The truth is, I've reached my limit. My reservoir is empty, my strength spent. God has already taught me I should be relying upon His strength before I get to this point - and I think I am! - only to discover my level of reliance was elementary.  I've reached this point numerous times, but it always amazes me how little I actually tap into His Holy Spirit.  When my strength is completely spent, only then do I rely fully on Him. Only when I am too weak to put up the puny fight I have in me compared to His omnipotent power, will He supersede my boundaries and pour forth His power, His testimony, His grace through my frail form. 

It is a recognition of the power of the Holy Spirit in me to do what God has commanded of me: love. I am too tired to help others, but the Holy Spirit has new life. I have more love for myself than others, but the Holy Spirit can overcome my selfishness and sacrifice for others. I have nothing left to give, but the Holy Spirit has everything to give.
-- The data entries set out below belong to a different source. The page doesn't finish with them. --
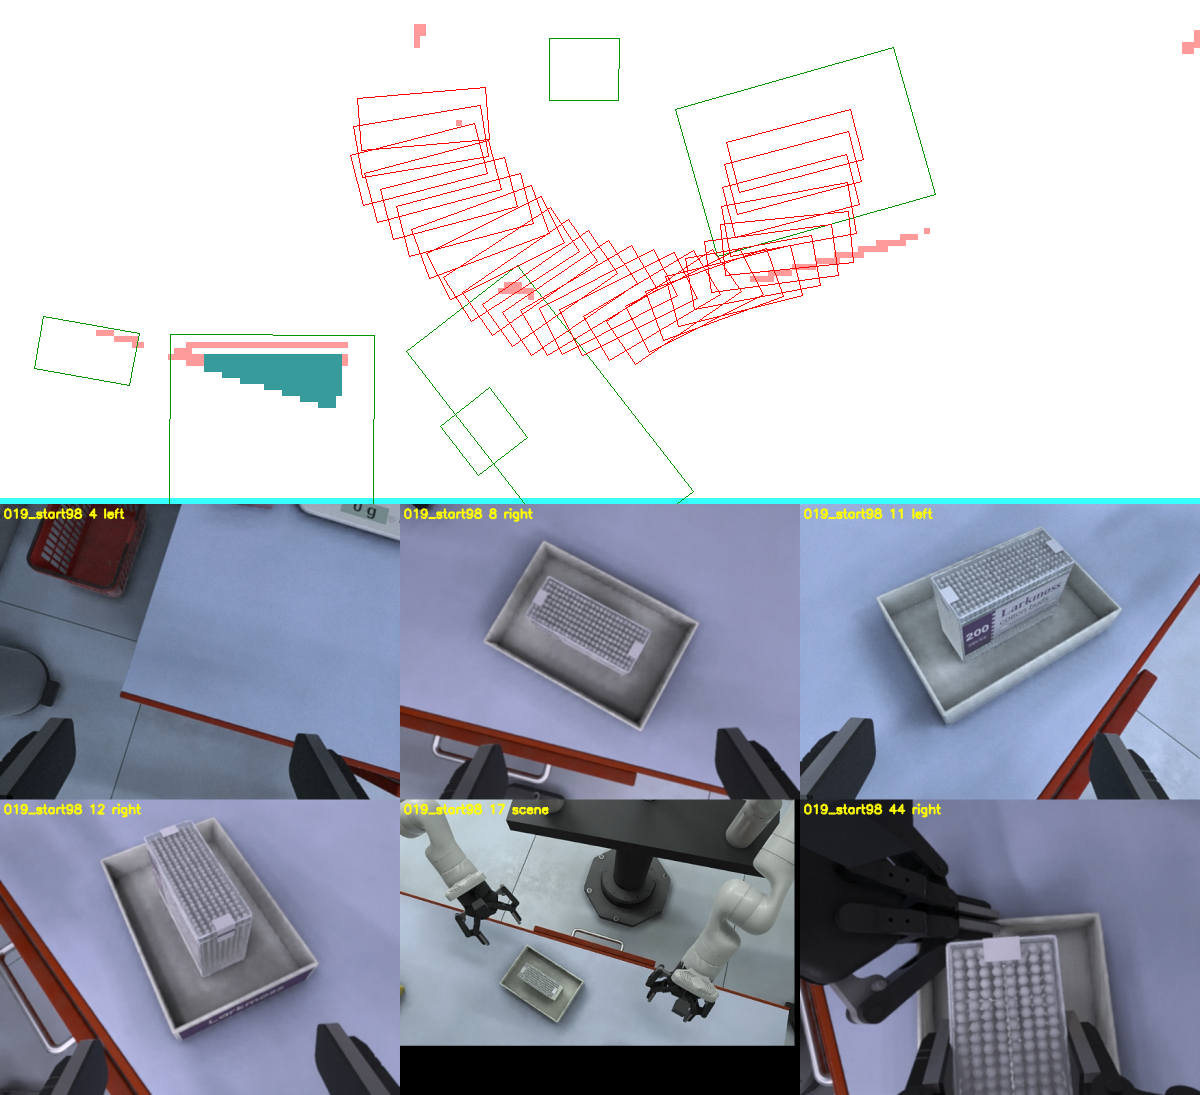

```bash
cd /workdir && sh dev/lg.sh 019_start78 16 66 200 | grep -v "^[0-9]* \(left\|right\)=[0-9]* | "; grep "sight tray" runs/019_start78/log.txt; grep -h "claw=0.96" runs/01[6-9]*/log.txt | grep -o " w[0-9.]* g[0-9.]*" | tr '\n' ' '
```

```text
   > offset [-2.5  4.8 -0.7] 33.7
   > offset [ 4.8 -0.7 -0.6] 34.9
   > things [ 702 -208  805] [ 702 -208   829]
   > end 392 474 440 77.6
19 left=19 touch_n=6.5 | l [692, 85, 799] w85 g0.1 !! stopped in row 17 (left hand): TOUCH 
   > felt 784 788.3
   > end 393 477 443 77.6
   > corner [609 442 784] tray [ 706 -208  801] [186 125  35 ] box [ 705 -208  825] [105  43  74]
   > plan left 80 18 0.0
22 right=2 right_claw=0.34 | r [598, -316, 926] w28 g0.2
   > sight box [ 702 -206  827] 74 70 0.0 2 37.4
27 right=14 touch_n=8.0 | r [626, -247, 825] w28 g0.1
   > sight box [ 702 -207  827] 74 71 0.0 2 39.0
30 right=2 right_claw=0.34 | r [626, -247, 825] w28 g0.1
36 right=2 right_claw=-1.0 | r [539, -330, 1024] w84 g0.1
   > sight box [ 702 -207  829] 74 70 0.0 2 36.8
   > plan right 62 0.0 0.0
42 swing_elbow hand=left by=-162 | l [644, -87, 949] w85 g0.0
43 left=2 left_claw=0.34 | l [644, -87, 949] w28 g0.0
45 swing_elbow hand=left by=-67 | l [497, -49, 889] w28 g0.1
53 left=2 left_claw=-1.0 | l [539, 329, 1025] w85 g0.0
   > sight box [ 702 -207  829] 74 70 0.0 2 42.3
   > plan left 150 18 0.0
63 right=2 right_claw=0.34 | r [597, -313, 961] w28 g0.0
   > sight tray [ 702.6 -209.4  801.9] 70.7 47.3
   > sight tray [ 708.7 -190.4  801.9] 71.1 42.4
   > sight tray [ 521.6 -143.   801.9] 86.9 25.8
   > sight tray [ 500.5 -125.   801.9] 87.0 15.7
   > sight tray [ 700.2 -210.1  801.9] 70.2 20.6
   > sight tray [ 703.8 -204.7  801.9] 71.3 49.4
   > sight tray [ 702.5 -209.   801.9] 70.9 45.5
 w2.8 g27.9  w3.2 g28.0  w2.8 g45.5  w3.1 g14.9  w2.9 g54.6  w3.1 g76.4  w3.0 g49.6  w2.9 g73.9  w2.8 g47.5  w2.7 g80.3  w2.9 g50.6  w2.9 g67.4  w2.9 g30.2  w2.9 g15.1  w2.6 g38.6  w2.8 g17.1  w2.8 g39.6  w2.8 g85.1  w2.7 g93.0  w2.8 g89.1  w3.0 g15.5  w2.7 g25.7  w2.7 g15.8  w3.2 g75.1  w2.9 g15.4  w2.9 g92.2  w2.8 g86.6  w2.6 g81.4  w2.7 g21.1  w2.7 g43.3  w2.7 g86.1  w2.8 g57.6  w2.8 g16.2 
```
It is only in the knowledge that I have nothing to offer that I can recognize the omnipotent power of the Holy Spirit to work through me anyway.

As I struggle to understand what it looks like to live in humble weakness - not just before God, but before others - I am thankful for my weakness. I thank God for His sufficient grace to work His good will through my weakness, and His wisdom to teach me through it. What area are you weak in right now? How can your weakness testify of God's strength?